Bu gün yani bu satırları yazdığım saat ve gün boyu, Ülkemizde çeşitli etkinlikler yapılacak, Tv.lerde açık oturum ve tartışma programları yapılacak,“beyin engelliler”, fiziki engellilerin sorunlarını tartışacaklar, çözüm yolları gösterecekler. Engellilere sunulan haklardan nasıl yararlanması gerekiyor, hak ararken nerelere başvurması icap ediyor, Devletimizin kendilerine sahip çıkacağından, iş imkanı sunulduğundan, Siyasetin ve özel sektörün onlar için kontenjan ayırdığından bahsedilecek ve gün böylece sona erecek, (Kontenjanlar artırılmaz ve olanda tam olarak uygulanmaz.) ertesi gün tüm konuşulanlar unutulacak.

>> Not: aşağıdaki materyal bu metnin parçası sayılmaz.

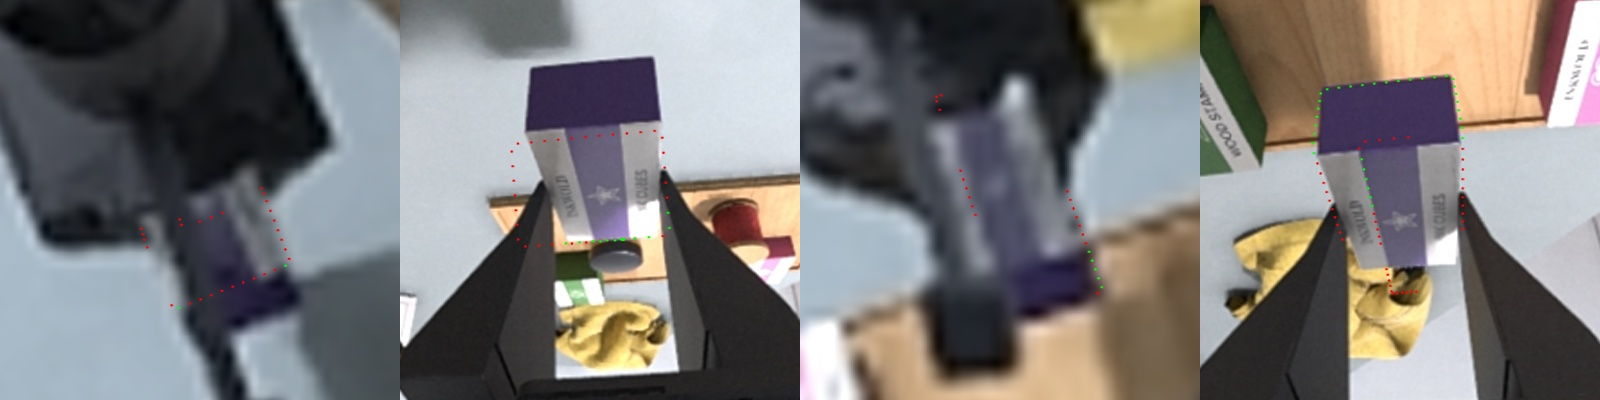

Sosyal hayatta, iş hayatında kendilerine çok zor yer bulan ve çeşitli güçlüklerle karşılaşan fiziki engelli insanları unutmamamız, onlarla birlikte yaşamak zorunda olduğumuzu her zaman bilmemiz gerekiyor.
Dikkat çekmek istediğim birkaç noktayı sıralamak istiyorum. Fiziki sağlığı yerinde olup da beyin sağlığı kıt olanlar, nasıl ki kendisinden başka canlılara yaşam hakkı tanımıyorsa ve fırsat buldukça onları katlediyorsa, engelli insanların hakkına riayet etmemekle, engelli insanlar için tahsis edilen alanları istila ediyorsa, toplu taşımada, asansörde, Halka açık yerlerde ve trafikte gerekli hassasiyeti göstermiyorsa, asıl engelli kimler? Çağdaş ve medeni toplumlarda, engelli insanların toplumsal hayata katılımlarının sağlanması, hayat standartlarının yükseltilmesi ve güven içinde yaşamalarının teminatı Devlet tarafından sağlanmaktadır.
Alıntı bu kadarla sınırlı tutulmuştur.